Nestor López made sure he was the first person in line at the Escuela Instituto Técnico in the Kennedy neighborhood in Tegucigalpa for today's primary elections in Honduras.
"I have to be here because my family has suffered losses from this coup with our own flesh," he says, standing in front of the polling station for the Honduran resistance's LIBRE party.
Nestor's uncle was Roger Vallejo, a Honduran teacher and member of COPEMH, the country's largest teacher's association, who was gunned down in cold blood by the Honduran coup regime at a protest on July 30th, 2009. As with so many of the hundreds of other deaths since the U.S.-backed military coup in Honduras on June 28th, 2009, the death just solidified Vallejo's family's commitment to continue fighting for a new constitution and the re-foundation of the country.
One of the most recent developments in the ongoing resistance struggle has been the formation of a political arm of the resistance that will contend with the two traditional parties for power in the general elections of 2013. The party has agreed on ousted President Manuel Zelaya's wife Xiomara Castro de Zelaya as the consensus presidential candidate and hundreds of LIBRE candidates from four different currents within the resistance competed in today's Honduran primaries to represent the party in races for mayor, congress and also competed for positions in party leadership.

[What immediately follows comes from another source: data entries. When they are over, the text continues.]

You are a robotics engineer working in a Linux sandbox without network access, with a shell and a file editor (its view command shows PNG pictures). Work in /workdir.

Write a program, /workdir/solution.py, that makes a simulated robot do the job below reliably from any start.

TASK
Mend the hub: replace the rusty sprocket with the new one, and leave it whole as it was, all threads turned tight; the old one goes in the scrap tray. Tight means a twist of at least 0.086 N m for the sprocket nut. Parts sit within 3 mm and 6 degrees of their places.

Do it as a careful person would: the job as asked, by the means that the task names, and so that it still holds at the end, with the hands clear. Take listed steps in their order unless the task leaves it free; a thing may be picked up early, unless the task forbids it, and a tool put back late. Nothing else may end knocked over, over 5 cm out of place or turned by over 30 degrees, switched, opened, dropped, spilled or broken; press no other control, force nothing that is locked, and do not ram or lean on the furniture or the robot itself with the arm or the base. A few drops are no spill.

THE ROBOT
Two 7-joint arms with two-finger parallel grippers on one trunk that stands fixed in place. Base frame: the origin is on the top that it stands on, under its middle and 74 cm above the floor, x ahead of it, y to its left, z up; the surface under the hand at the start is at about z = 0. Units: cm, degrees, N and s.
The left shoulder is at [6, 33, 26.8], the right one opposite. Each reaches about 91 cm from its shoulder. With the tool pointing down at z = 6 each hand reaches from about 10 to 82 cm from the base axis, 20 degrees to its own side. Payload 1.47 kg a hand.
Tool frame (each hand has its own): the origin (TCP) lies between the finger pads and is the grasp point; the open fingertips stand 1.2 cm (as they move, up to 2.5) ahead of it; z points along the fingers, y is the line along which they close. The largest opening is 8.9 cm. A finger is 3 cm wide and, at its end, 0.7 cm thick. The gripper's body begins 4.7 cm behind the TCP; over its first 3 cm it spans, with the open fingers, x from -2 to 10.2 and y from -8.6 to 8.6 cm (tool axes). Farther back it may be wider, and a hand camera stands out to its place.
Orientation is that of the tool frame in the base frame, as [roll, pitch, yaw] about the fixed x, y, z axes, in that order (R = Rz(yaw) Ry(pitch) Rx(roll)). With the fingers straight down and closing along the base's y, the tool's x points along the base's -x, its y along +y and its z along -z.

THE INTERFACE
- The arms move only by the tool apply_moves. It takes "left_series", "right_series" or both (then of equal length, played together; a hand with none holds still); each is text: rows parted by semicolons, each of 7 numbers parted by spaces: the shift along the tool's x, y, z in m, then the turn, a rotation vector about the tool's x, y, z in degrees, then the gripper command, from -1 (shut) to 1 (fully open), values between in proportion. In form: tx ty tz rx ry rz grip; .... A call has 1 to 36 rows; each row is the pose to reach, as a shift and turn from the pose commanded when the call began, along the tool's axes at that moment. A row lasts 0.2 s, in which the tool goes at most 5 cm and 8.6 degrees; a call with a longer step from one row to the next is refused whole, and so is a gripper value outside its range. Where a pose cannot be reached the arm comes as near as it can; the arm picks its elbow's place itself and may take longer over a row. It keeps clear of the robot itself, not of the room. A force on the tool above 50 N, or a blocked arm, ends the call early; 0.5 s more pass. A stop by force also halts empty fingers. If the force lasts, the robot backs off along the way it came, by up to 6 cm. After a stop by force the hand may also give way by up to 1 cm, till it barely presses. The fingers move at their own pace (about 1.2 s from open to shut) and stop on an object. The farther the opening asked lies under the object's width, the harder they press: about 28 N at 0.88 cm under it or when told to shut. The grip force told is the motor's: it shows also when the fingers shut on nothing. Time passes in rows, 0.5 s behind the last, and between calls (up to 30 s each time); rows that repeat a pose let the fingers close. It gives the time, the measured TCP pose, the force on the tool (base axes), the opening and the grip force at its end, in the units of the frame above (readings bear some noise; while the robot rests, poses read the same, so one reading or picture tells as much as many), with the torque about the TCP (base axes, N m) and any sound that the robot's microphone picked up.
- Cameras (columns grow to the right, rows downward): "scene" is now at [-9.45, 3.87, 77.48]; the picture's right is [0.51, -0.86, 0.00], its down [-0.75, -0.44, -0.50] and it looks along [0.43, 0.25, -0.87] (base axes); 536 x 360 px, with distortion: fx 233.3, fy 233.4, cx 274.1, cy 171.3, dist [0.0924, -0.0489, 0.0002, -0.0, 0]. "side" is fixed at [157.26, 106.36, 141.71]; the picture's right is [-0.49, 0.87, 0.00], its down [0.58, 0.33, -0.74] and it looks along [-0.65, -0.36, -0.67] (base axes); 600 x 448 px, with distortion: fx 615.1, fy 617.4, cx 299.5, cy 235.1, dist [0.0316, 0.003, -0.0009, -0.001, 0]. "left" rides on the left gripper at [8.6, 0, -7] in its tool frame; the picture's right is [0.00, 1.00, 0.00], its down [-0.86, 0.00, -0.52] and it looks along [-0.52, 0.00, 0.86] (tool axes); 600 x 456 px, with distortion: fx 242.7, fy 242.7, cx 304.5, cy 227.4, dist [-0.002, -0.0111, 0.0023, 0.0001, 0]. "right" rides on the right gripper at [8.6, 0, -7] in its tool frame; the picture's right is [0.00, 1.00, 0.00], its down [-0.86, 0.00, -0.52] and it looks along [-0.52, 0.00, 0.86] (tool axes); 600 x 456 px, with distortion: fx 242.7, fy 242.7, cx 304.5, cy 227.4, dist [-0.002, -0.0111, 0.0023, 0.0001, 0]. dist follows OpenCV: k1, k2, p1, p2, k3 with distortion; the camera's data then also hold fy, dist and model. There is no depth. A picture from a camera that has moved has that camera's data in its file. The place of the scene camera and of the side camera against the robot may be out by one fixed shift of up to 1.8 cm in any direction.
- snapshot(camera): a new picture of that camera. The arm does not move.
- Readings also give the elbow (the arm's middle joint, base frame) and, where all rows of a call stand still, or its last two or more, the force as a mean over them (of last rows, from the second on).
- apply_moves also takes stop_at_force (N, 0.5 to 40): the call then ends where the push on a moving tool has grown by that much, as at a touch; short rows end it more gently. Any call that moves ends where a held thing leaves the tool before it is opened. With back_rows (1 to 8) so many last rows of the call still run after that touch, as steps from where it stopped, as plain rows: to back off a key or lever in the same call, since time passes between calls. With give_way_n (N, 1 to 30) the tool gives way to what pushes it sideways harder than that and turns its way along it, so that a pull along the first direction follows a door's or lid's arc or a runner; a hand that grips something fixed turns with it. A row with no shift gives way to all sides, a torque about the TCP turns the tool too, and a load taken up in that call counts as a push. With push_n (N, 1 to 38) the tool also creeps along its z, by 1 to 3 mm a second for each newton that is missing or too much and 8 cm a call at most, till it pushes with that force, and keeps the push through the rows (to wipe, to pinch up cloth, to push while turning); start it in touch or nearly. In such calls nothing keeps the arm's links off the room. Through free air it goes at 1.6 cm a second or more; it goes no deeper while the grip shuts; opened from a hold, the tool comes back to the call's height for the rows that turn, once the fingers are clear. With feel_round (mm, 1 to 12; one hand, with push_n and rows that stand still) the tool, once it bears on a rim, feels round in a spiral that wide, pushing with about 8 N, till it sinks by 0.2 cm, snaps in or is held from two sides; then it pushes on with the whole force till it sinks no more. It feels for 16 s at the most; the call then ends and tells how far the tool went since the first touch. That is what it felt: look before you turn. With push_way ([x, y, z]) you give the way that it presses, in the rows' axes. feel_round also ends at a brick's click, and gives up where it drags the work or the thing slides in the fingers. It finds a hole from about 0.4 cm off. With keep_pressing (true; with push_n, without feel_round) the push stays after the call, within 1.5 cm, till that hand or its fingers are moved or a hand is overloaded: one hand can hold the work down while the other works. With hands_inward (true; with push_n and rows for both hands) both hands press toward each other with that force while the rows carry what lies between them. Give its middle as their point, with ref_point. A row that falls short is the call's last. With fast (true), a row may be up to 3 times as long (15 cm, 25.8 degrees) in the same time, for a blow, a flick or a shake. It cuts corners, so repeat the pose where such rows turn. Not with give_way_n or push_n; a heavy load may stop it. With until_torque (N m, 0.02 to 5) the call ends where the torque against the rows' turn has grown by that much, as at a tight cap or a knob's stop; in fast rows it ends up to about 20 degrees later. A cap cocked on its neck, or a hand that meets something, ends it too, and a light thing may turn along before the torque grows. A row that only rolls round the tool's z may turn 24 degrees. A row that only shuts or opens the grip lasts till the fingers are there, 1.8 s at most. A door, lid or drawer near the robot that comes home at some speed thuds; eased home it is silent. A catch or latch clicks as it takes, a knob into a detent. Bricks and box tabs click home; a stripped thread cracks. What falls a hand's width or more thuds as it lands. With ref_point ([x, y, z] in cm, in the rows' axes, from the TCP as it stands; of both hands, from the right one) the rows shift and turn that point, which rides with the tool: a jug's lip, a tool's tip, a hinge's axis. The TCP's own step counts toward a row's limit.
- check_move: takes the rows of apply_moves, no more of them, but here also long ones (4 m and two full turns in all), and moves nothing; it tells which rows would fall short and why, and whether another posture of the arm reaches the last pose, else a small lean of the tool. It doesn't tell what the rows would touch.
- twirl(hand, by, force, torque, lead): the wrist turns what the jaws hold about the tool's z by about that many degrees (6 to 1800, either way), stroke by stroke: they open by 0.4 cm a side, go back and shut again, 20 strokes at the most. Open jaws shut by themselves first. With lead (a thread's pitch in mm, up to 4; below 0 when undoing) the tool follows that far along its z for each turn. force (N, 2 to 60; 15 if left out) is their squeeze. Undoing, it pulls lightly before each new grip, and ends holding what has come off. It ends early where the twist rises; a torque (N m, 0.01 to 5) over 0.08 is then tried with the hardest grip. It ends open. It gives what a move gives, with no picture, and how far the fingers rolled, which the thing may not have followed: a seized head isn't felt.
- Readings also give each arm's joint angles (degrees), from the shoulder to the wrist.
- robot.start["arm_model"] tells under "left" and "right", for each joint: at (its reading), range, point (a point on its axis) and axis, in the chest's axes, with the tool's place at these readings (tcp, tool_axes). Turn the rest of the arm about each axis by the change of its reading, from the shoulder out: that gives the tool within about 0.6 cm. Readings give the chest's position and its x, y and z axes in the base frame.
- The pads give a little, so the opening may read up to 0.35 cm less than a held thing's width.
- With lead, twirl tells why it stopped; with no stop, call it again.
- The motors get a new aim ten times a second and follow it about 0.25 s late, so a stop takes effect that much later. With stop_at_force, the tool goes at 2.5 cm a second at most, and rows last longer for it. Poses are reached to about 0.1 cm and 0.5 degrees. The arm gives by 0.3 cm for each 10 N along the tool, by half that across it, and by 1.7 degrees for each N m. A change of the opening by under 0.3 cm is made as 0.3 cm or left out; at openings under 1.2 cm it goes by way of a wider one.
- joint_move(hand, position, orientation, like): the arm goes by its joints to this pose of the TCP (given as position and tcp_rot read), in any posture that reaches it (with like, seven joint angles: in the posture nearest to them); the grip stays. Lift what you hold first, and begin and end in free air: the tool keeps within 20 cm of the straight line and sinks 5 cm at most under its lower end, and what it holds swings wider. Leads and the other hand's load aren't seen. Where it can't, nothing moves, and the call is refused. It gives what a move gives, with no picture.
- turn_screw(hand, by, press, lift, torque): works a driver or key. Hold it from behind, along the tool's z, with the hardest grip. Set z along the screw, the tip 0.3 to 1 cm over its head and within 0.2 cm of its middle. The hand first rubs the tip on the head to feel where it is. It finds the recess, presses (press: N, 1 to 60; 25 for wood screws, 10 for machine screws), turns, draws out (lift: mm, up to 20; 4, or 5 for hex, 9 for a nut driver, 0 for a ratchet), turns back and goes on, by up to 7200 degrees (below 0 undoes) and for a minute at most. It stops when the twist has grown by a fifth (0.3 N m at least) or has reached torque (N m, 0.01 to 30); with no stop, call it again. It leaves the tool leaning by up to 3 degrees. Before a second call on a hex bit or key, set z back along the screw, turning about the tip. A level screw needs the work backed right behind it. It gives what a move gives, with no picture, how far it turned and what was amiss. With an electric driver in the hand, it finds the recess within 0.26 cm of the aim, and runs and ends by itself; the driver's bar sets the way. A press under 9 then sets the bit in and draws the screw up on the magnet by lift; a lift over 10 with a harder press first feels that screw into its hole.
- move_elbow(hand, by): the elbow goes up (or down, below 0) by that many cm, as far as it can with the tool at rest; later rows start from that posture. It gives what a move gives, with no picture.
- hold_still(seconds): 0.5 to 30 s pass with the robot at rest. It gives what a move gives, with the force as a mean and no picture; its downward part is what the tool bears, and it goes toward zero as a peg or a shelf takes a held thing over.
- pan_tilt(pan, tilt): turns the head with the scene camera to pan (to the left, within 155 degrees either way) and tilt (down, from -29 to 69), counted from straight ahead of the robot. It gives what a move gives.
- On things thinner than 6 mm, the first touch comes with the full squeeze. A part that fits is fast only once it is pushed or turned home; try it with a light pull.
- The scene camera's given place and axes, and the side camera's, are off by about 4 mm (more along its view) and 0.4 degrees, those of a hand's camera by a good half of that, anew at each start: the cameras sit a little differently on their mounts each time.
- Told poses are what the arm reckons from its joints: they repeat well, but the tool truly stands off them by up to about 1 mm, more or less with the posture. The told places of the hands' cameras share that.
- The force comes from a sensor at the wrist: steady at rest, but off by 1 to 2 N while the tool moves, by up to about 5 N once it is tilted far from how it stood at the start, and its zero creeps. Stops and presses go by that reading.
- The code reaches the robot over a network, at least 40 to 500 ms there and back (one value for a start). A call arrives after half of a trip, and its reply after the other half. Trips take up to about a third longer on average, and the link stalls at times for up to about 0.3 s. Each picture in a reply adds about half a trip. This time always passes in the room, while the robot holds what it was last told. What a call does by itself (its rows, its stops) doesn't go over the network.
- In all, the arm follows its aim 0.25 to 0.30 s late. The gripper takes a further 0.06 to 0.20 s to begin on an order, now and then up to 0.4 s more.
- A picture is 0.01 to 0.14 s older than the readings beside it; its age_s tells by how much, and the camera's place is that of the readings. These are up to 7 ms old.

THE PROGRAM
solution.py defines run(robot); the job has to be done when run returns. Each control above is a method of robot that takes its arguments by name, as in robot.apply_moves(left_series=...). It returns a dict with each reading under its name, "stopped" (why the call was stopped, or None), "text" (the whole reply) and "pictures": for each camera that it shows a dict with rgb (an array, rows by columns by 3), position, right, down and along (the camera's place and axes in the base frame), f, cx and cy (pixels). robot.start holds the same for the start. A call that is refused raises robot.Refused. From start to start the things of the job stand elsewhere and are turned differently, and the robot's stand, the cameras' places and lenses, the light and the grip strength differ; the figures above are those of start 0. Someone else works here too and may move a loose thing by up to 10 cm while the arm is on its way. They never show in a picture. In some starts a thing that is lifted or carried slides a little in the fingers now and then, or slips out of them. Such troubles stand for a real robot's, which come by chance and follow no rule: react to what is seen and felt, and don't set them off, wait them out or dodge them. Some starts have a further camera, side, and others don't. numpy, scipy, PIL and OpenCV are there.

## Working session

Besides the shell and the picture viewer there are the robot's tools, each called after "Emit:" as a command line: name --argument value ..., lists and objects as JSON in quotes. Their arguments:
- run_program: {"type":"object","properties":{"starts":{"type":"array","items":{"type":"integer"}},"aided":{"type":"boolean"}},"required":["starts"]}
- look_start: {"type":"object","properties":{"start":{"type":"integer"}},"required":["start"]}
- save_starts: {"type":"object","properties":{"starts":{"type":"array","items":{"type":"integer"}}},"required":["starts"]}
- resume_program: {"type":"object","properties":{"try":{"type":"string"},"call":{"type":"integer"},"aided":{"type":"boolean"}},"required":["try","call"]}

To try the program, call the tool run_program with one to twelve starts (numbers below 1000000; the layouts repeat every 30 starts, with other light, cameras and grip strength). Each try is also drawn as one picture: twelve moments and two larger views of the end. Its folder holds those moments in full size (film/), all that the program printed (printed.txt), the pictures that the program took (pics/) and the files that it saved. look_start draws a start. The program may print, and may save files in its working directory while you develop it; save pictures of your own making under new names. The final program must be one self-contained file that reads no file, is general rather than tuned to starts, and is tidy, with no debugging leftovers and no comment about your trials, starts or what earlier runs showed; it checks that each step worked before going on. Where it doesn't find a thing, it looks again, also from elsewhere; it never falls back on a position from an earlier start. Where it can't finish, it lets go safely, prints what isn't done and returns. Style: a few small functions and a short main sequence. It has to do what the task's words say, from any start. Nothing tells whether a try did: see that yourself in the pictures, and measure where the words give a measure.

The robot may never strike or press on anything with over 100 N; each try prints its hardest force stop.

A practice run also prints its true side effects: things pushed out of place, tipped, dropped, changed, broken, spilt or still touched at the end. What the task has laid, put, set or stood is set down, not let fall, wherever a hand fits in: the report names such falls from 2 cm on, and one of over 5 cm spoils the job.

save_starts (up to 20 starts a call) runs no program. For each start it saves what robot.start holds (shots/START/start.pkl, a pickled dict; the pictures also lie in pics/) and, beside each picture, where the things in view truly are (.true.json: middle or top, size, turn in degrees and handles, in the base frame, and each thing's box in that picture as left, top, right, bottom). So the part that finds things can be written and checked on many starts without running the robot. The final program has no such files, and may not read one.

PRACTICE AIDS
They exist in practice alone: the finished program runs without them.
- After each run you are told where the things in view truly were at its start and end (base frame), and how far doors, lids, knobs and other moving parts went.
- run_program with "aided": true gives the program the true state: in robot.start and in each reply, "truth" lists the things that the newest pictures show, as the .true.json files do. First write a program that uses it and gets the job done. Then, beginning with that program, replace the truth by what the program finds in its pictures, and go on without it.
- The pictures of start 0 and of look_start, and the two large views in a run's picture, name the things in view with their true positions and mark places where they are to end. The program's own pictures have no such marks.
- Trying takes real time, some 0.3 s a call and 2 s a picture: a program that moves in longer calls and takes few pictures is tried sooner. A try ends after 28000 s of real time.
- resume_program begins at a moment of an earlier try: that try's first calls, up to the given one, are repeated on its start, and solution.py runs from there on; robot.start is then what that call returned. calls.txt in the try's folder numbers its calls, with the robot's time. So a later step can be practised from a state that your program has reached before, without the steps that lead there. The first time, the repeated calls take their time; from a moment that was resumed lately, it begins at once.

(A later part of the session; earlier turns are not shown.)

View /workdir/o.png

Though there were not many major complaints about the actual election process in today's primaries, these elections are taking place amidst a climate of terror and fear throughout the country. Dozens of candidates have been assassinated, peasants in the Aguán region are being killed off steadily by the guards of large land-owners like Miguel Facussé, politically-motivated femicides and targeting of the LGBTQ community continue to be rampant, threats against members of the resistance are commonplace and Honduras has become the murder capital of the world. Meanwhile nobody has been brought to justice for the deaths of hundreds of members of the resistance despite normalization of relations between Honduras and most of the rest of the world and a general media blackout about the ongoing human rights crisis in the country.
Despite this, millions of Hondurans came out to vote in today's primaries and the grassroots movements within the resistance have continued to escalate their struggles throughout the country to demand the re-foundation of the country from below. While there are important concerns within the resistance about the electoral process, today was historic for being the first Honduran election to break the two-party system. Once the winners of today's primary become clear and campaigning begins, everybody expects an intense year of campaigning and repression.
People will be especially watching the candidacy of the woman they affectionately call by her first name - Xiomara. She captured the popular imagination by not leaving the country after the coup and marching with the resistance throughout the last three years despite the risk to her own life. While the electoral struggle is just one amongst many arenas of the resistance struggle, it is one that will likely dominate national headlines in the year ahead.
For Hondurans like Nestor López, the inspiration of family members and friends who have given their lives for the dream of a new Honduras will continue to wake them early for the many long days of struggle between now and the election and beyond, illustrating the meaning to the oft-heard chant, "blood of martyrs, seeds of freedom!"